Durban - Intern doctors and twins Ishq and Ashiq Pramchand have themselves delivered twins since their stint at King Edward VIII Hospital started at the beginning of the year.
Whether these babies will one day meet the doctors who delivered them, the way the twins met the man who brought them into the world remains to be seen.
They recalled that last year, their final year at the Nelson Mandela Medical School, a professor asked at the end of a lecture: “Who are the twins I delivered?”
Ishq recalled: “I was thinking that he must be metaphorical about this because he looked young but then, I thought, if he’s a professor he’ll be in his forties. Then he said: ’Behold, I delivered you at St Augustine’s’.”
Ishq and Ashiq are scheduled to receive their medical degrees at a graduation ceremony at the Westville campus of the University of KZN next week.
In the meantime, the busy blokes have either passed one another like ships in the night, on different shifts, or worked overlapping shifts, even helping out with the same newborns, Ishq in the paediatric ward and Ashiq in obstetrics.

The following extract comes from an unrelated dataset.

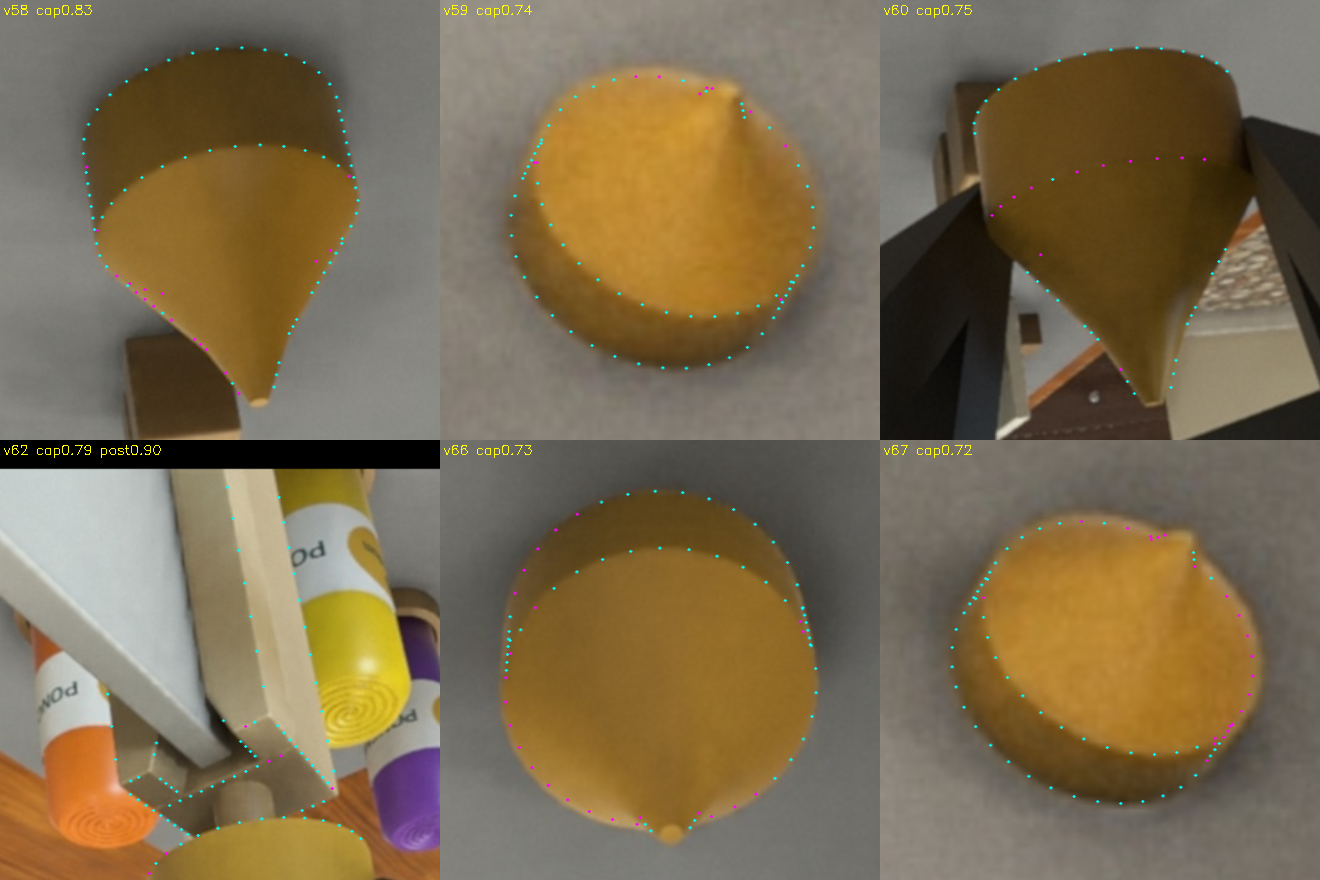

Ashiq said: “If a C-section is required, then Ishq and I have this fun interaction where we can at least meet in the operating room.”
At other moments, they pass one another in the corridor outside the theatre and banter about who’s going to be the Dr Pramchand delivering on the day.
Ishq recalls, in a 3am stupor, picking up the phone to receive a call from theatre wanting information about a mother needing a Caesarian.
“I said, great, I’ve got that information but I want to know who’s exactly speaking here.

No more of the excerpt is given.